I was very fortunate to have met amazing women in my life not only my mum and grandma but also teachers, headmistresses, sport coaches, bosses and business inspirational women who have given me the strength to carry on when I found myself in difficult times.
I celebrate them all each time I have the opportunity because not many mention women and their extraordinary work. In my adult life I have spent most of my working days surrounded by men and I realised how much I miss women's friendship.
Only women have given me an answer each time I was lost.
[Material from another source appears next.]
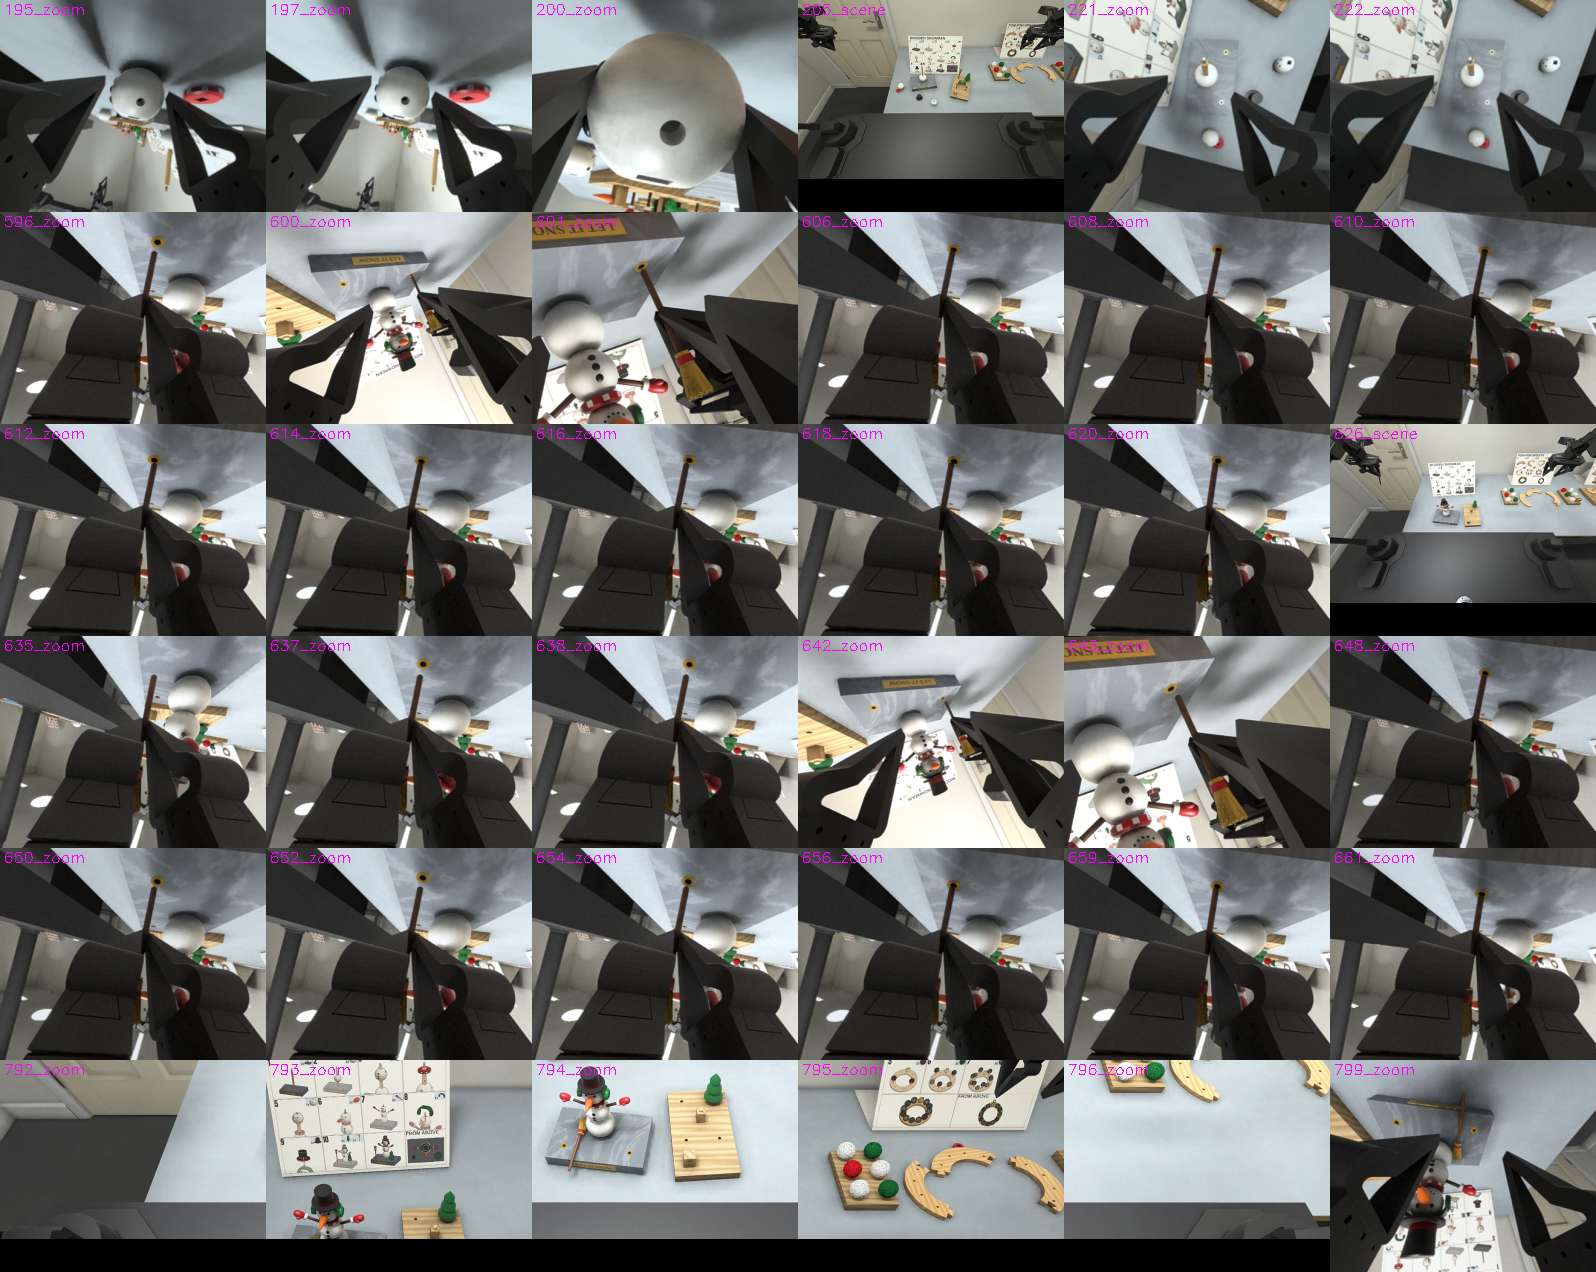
And luckily I have never lacked the inspiration to ask for help.
These women (apart from my mother and my grandmother) were/are: Mrs Wenny Stanley, Dawn Taylor, Mme Cockx, Pepper Lewis, Dr Katja Walter, Petra McGuire (Magenta Pixie), Elizabeth Feisst, Courtland Kusmierz, Kathy Doster Chevalier, Margaret Domi and Barrie Davenport.
I had a dream end of last year that was significant in the way that I had never met someone I didn't know in my dreams ever before!
I have only shared my dream with Petra last December and she gave me an insight into myself that I had no idea I was lacking, symbolising the balance between the male and feminine aspects.
Petra took the time to explain all about this dream and I was very grateful because not only I realised the struggles I was experiencing at work but also how much they were impacting me, so much so that I was reminded in my dream to embrace the divine feminine aspect in myself in my daily life since the divine feminine is primarily associated with balance and if we are not ‘balanced’ then our gifts lack clarity and we can't operate allowing the results we want to manifest.My dream started like this...
I was walking inside a shopping centre on my way home and it was probably in London or some big city. At a certain moment there were people looking outside and going quickly to the doors to look what was happening.
I went outside of the shopping centre and started walking in the direction other people were going. I suddenly saw a young man was standing on the edge of a building/house. Then noticed 9 other young men standing on podiums or high tall walls. A thin young man appeared on the highest building and stood at the edge and all the people were clapping and cheering. I could hear people around me say: he is the chosen one! He was looking to the crowd below and said: "The time has come" or "Now is the time".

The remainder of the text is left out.